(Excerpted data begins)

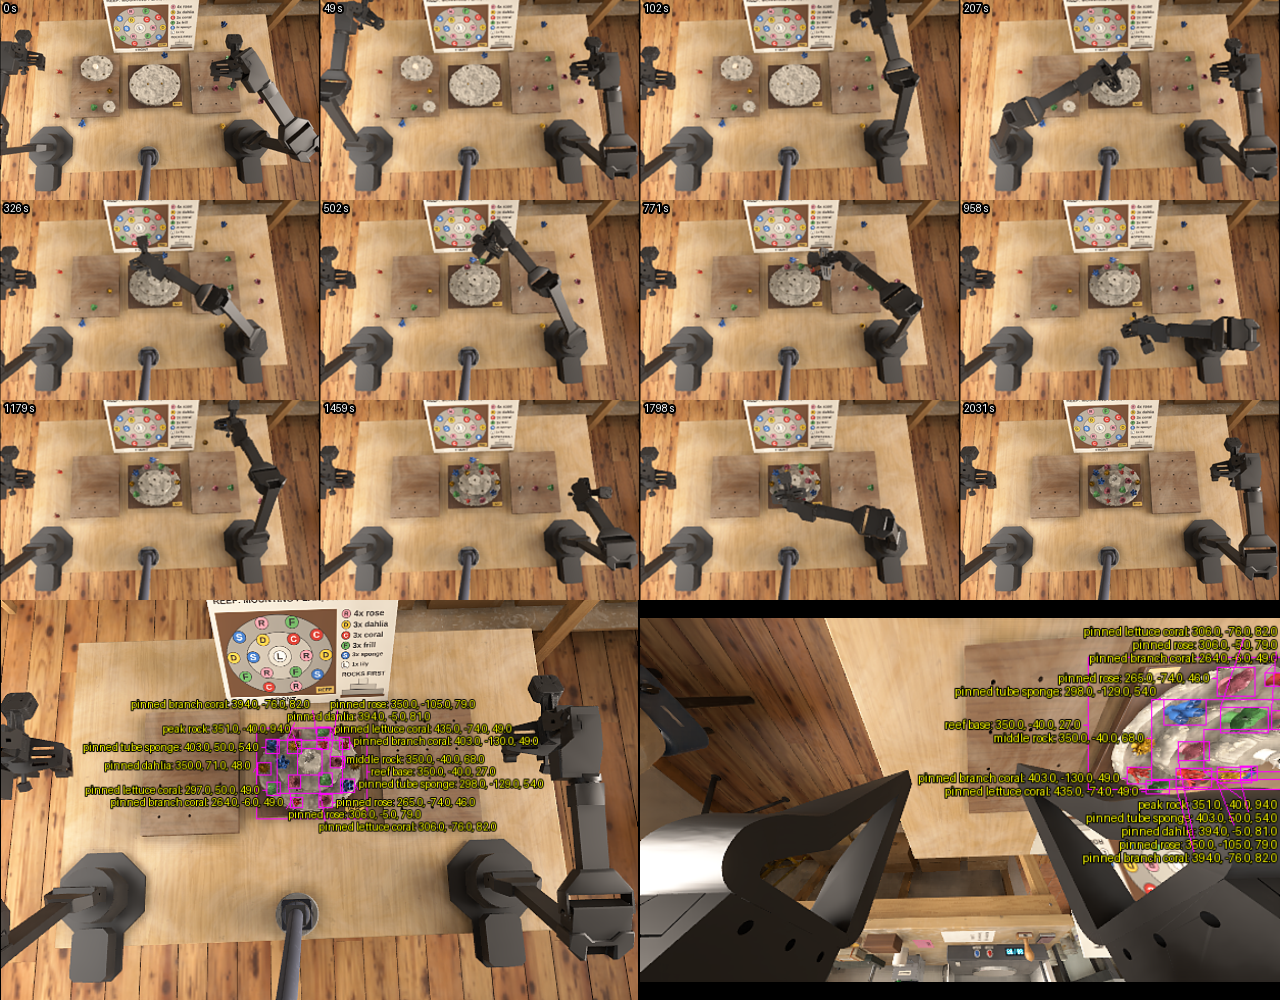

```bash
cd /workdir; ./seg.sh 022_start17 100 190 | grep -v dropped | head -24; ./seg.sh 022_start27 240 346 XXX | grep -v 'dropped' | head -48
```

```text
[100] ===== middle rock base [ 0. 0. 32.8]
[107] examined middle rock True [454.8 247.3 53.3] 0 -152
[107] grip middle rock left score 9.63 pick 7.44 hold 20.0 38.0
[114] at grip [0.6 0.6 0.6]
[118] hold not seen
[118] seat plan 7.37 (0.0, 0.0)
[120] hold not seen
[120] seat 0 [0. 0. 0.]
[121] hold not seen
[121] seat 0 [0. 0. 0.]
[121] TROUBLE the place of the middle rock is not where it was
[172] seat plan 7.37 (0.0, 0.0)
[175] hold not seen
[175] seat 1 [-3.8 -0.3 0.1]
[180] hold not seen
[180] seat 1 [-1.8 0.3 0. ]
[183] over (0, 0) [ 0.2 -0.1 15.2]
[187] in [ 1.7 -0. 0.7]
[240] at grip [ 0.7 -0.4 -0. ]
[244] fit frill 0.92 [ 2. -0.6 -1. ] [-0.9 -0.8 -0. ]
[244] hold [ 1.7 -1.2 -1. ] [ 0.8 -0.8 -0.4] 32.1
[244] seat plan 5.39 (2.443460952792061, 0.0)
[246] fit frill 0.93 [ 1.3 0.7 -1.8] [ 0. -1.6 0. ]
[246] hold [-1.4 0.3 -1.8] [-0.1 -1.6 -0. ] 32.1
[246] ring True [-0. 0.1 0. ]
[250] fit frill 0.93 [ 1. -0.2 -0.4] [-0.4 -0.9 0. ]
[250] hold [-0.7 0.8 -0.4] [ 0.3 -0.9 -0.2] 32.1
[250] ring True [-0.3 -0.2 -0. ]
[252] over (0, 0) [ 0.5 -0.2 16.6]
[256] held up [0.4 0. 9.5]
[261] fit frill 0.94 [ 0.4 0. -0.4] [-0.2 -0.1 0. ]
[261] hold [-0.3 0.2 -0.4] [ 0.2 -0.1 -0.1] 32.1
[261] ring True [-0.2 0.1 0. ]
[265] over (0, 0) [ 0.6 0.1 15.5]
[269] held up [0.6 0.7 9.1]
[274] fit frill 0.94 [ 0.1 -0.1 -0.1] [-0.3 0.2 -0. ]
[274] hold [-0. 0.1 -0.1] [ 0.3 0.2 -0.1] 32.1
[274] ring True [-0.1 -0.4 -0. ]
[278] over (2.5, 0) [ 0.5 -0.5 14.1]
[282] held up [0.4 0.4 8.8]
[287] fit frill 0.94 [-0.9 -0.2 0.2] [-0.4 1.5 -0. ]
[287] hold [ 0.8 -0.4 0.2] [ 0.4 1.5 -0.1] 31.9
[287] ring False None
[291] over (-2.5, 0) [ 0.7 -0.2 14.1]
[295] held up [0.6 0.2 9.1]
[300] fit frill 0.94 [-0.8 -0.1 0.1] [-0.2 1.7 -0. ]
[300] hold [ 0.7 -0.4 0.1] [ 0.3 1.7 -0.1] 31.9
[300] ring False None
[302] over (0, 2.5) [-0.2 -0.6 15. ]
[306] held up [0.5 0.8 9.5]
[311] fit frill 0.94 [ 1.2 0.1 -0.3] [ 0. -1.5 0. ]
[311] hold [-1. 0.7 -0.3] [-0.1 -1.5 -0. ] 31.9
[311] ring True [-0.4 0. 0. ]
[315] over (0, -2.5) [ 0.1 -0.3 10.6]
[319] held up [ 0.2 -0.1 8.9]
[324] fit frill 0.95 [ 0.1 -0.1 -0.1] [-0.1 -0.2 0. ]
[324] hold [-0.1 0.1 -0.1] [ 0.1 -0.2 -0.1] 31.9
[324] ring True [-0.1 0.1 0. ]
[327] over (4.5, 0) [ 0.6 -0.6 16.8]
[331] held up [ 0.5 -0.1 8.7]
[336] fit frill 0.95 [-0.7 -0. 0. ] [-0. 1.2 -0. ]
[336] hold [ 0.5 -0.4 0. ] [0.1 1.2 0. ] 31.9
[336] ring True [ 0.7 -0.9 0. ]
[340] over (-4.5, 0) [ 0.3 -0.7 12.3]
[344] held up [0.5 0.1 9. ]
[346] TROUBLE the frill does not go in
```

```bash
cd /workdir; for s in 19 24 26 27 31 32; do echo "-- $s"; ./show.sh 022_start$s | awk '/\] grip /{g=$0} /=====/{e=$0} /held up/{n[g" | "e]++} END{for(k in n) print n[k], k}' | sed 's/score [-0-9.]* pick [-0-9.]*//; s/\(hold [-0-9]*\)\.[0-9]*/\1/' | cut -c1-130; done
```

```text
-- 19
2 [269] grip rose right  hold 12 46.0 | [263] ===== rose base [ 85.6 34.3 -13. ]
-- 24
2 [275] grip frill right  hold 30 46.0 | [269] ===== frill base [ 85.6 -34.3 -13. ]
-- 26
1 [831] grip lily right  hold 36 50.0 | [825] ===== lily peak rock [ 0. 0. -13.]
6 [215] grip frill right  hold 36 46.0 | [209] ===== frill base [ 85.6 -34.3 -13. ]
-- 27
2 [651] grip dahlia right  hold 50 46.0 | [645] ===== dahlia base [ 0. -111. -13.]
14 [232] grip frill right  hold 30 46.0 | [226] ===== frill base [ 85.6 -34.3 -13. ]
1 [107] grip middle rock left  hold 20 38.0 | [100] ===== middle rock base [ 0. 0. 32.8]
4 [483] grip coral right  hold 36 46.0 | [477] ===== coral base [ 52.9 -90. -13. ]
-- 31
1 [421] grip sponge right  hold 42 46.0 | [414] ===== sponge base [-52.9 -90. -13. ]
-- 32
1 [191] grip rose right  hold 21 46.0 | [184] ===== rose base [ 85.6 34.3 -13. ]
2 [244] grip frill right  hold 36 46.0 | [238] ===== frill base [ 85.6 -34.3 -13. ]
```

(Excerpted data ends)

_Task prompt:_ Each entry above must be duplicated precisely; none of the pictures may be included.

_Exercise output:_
```bash
cd /workdir; ./seg.sh 022_start17 100 190 | grep -v dropped | head -24; ./seg.sh 022_start27 240 346 XXX | grep -v 'dropped' | head -48
```

```text
[100] ===== middle rock base [ 0. 0. 32.8]
[107] examined middle rock True [454.8 247.3 53.3] 0 -152
[107] grip middle rock left score 9.63 pick 7.44 hold 20.0 38.0
[114] at grip [0.6 0.6 0.6]
[118] hold not seen
[118] seat plan 7.37 (0.0, 0.0)
[120] hold not seen
[120] seat 0 [0. 0. 0.]
[121] hold not seen
[121] seat 0 [0. 0. 0.]
[121] TROUBLE the place of the middle rock is not where it was
[172] seat plan 7.37 (0.0, 0.0)
[175] hold not seen
[175] seat 1 [-3.8 -0.3 0.1]
[180] hold not seen
[180] seat 1 [-1.8 0.3 0. ]
[183] over (0, 0) [ 0.2 -0.1 15.2]
[187] in [ 1.7 -0. 0.7]
[240] at grip [ 0.7 -0.4 -0. ]
[244] fit frill 0.92 [ 2. -0.6 -1. ] [-0.9 -0.8 -0. ]
[244] hold [ 1.7 -1.2 -1. ] [ 0.8 -0.8 -0.4] 32.1
[244] seat plan 5.39 (2.443460952792061, 0.0)
[246] fit frill 0.93 [ 1.3 0.7 -1.8] [ 0. -1.6 0. ]
[246] hold [-1.4 0.3 -1.8] [-0.1 -1.6 -0. ] 32.1
[246] ring True [-0. 0.1 0. ]
[250] fit frill 0.93 [ 1. -0.2 -0.4] [-0.4 -0.9 0. ]
[250] hold [-0.7 0.8 -0.4] [ 0.3 -0.9 -0.2] 32.1
[250] ring True [-0.3 -0.2 -0. ]
[252] over (0, 0) [ 0.5 -0.2 16.6]
[256] held up [0.4 0. 9.5]
[261] fit frill 0.94 [ 0.4 0. -0.4] [-0.2 -0.1 0. ]
[261] hold [-0.3 0.2 -0.4] [ 0.2 -0.1 -0.1] 32.1
[261] ring True [-0.2 0.1 0. ]
[265] over (0, 0) [ 0.6 0.1 15.5]
[269] held up [0.6 0.7 9.1]
[274] fit frill 0.94 [ 0.1 -0.1 -0.1] [-0.3 0.2 -0. ]
[274] hold [-0. 0.1 -0.1] [ 0.3 0.2 -0.1] 32.1
[274] ring True [-0.1 -0.4 -0. ]
[278] over (2.5, 0) [ 0.5 -0.5 14.1]
[282] held up [0.4 0.4 8.8]
[287] fit frill 0.94 [-0.9 -0.2 0.2] [-0.4 1.5 -0. ]
[287] hold [ 0.8 -0.4 0.2] [ 0.4 1.5 -0.1] 31.9
[287] ring False None
[291] over (-2.5, 0) [ 0.7 -0.2 14.1]
[295] held up [0.6 0.2 9.1]
[300] fit frill 0.94 [-0.8 -0.1 0.1] [-0.2 1.7 -0. ]
[300] hold [ 0.7 -0.4 0.1] [ 0.3 1.7 -0.1] 31.9
[300] ring False None
[302] over (0, 2.5) [-0.2 -0.6 15. ]
[306] held up [0.5 0.8 9.5]
[311] fit frill 0.94 [ 1.2 0.1 -0.3] [ 0. -1.5 0. ]
[311] hold [-1. 0.7 -0.3] [-0.1 -1.5 -0. ] 31.9
[311] ring True [-0.4 0. 0. ]
[315] over (0, -2.5) [ 0.1 -0.3 10.6]
[319] held up [ 0.2 -0.1 8.9]
[324] fit frill 0.95 [ 0.1 -0.1 -0.1] [-0.1 -0.2 0. ]
[324] hold [-0.1 0.1 -0.1] [ 0.1 -0.2 -0.1] 31.9
[324] ring True [-0.1 0.1 0. ]
[327] over (4.5, 0) [ 0.6 -0.6 16.8]
[331] held up [ 0.5 -0.1 8.7]
[336] fit frill 0.95 [-0.7 -0. 0. ] [-0. 1.2 -0. ]
[336] hold [ 0.5 -0.4 0. ] [0.1 1.2 0. ] 31.9
[336] ring True [ 0.7 -0.9 0. ]
[340] over (-4.5, 0) [ 0.3 -0.7 12.3]
[344] held up [0.5 0.1 9. ]
[346] TROUBLE the frill does not go in
```

```bash
cd /workdir; for s in 19 24 26 27 31 32; do echo "-- $s"; ./show.sh 022_start$s | awk '/\] grip /{g=$0} /=====/{e=$0} /held up/{n[g" | "e]++} END{for(k in n) print n[k], k}' | sed 's/score [-0-9.]* pick [-0-9.]*//; s/\(hold [-0-9]*\)\.[0-9]*/\1/' | cut -c1-130; done
```

```text
-- 19
2 [269] grip rose right  hold 12 46.0 | [263] ===== rose base [ 85.6 34.3 -13. ]
-- 24
2 [275] grip frill right  hold 30 46.0 | [269] ===== frill base [ 85.6 -34.3 -13. ]
-- 26
1 [831] grip lily right  hold 36 50.0 | [825] ===== lily peak rock [ 0. 0. -13.]
6 [215] grip frill right  hold 36 46.0 | [209] ===== frill base [ 85.6 -34.3 -13. ]
-- 27
2 [651] grip dahlia right  hold 50 46.0 | [645] ===== dahlia base [ 0. -111. -13.]
14 [232] grip frill right  hold 30 46.0 | [226] ===== frill base [ 85.6 -34.3 -13. ]
1 [107] grip middle rock left  hold 20 38.0 | [100] ===== middle rock base [ 0. 0. 32.8]
4 [483] grip coral right  hold 36 46.0 | [477] ===== coral base [ 52.9 -90. -13. ]
-- 31
1 [421] grip sponge right  hold 42 46.0 | [414] ===== sponge base [-52.9 -90. -13. ]
-- 32
1 [191] grip rose right  hold 21 46.0 | [184] ===== rose base [ 85.6 34.3 -13. ]
2 [244] grip frill right  hold 36 46.0 | [238] ===== frill base [ 85.6 -34.3 -13. ]
```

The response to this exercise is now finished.